In der Corona-Krise suchen deutlich mehr Menschen Rat bei einem Krisentelefon oder ähnlichen Anlaufstellen. Bundeskanzlerin Angela Merkel (CDU) informierte sich am Mittwoch bei Mitarbeiterinnen und Mitarbeitern solcher Hilfsangebote über die Erfahrungen in der Pandemie. Einhellige Aussage war, dass die Sorgen der Menschen deutlich gestiegen sind. Die Hilfesuchenden leiden demnach unter Einsamkeit, Isolation, Problemen in der Familie oder depressiven Stimmungen. Viele hätten auch Suizidgedanken.

Gabriela Piber von der Telefonseelsorge Oberschwaben-Allgäu-Bodensee sagte, aufgrund der Pandemie sei die Zahl der Anrufe wegen Einsamkeit und Isolation um 27 Prozent gestiegen.
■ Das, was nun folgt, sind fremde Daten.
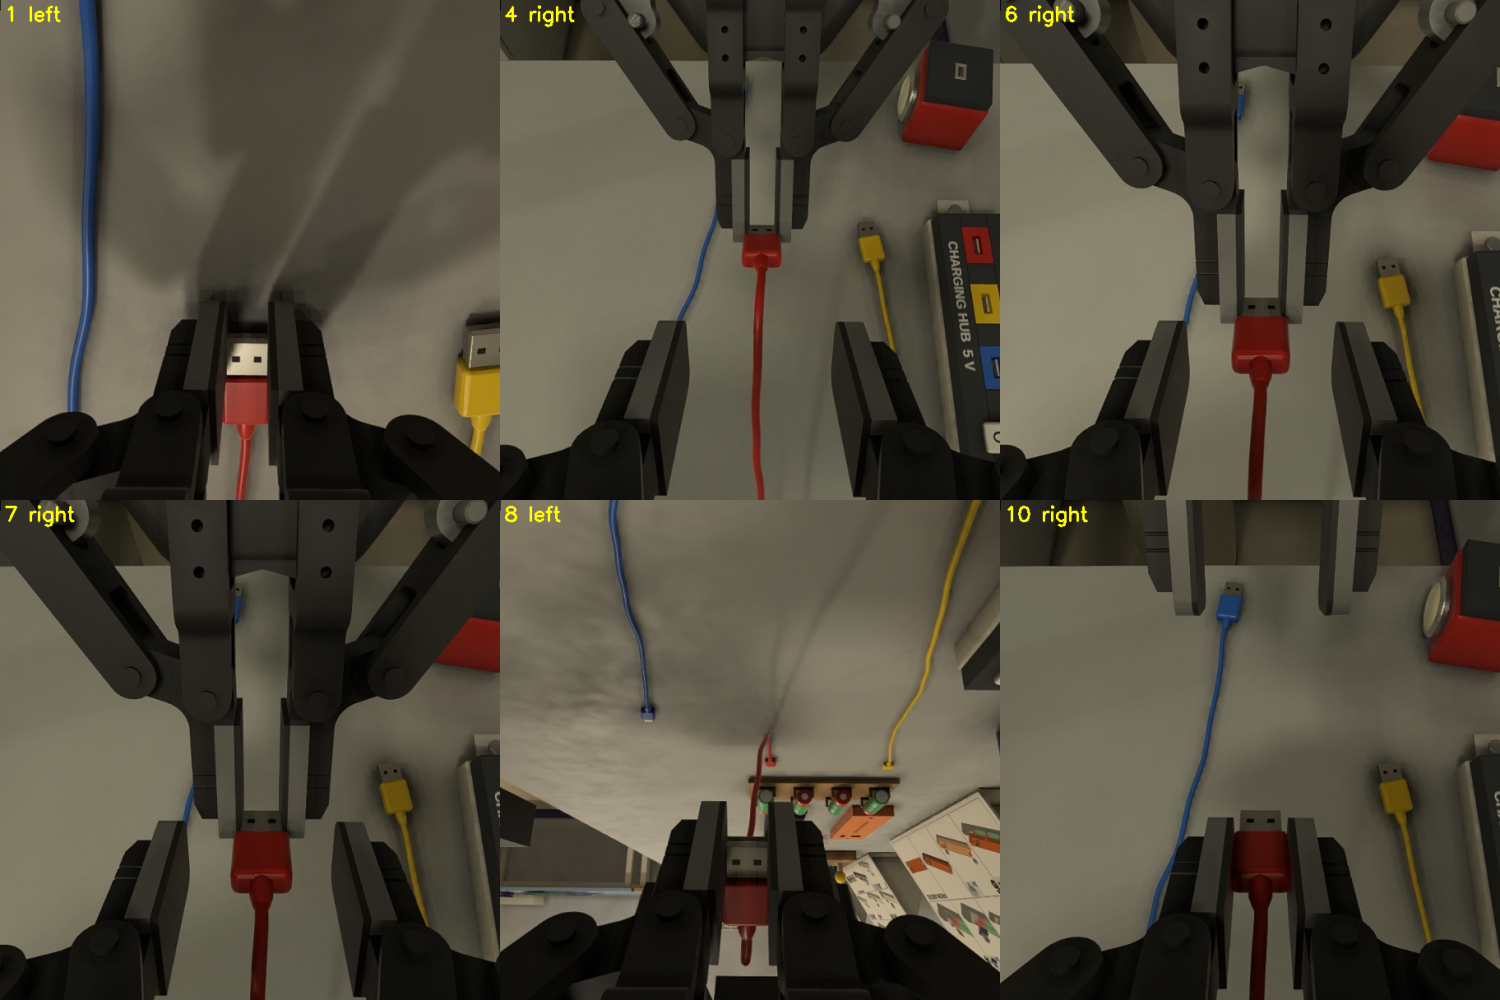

Zudem riefen deutlich mehr Menschen mit Suizidgedanken an, darunter auch viele Jugendliche. Hier liege der Anstieg bei fast 17 Prozent.

Benjamin Ochel vom Berliner Krisendienst sagte, in der Corona-Krise werde "alles verstärkt". Er nannte Beziehungskrisen, Verlustängste, familiären Krisen bis hin zu schweren psychiatrischen Krisen. Anfangs hätten sich viele an das Hilfeangebot gewandt, deren psychosoziale Hilfen durch die Pandemie eingeschränkt wurden. Jetzt meldeten sich zunehmend auch Menschen mit neuen psychischen Symptomen, die sich aus der Dauerbelastung ergeben.

Die Leiterin des Hilfetelefons Gewalt gegen Frauen, Petra Söchting, berichtete von einem Anstieg der Anfragen seit April 2020 um rund 20 Prozent. Es werde "sehr deutlich", wie belastet und verzweifelt viele Frauen durch Corona seien. Die Arbeit des Hilfetelefons werde durch die Pandemie erschwert, da viele Stellen wie Frauenhäuser oder Beratungsstellen ihre Arbeit wegen der Pandemie einschränken mussten.

Merkel sagte, sie habe "Hochachtung" vor der Arbeit der Mitarbeiter der Hilfs- und Krisentelefonen, von denen viele ehrenamtlich engagiert sind. Ausdrücklich wollte sie auch von allen Teilnehmern des Gesprächs wissen, wo die Politik Unterstützung leisten könne.

Die Kanzlerin sagte, die Dauer der Pandemie sei "dramatisch". Zugleich verwies sie darauf, dass es Licht am Ende des Tunnels gebe. "Es sind jetzt noch drei, vier schwere Monate, März, April, Mai, Juni, dann werden wir mit dem Impfen so weit sein, dass wir wirklich richtig Effekte sehen", sagte die Kanzlerin. "Dann wird es deutlich besser, aber im Augenblick fällt jeder Tag schwer."

Seit dem vergangenen Jahr hatte Merkel schon fünf digitale Bürgerdialoge mit Bevölkerungsgruppen geführt, die von der Pandemie besonders betroffen sind. Die Teilnehmerinnen und Teilnehmer werden nicht vom Bundeskanzleramt, sondern von verschiedenen Kooperationspartnern benannt.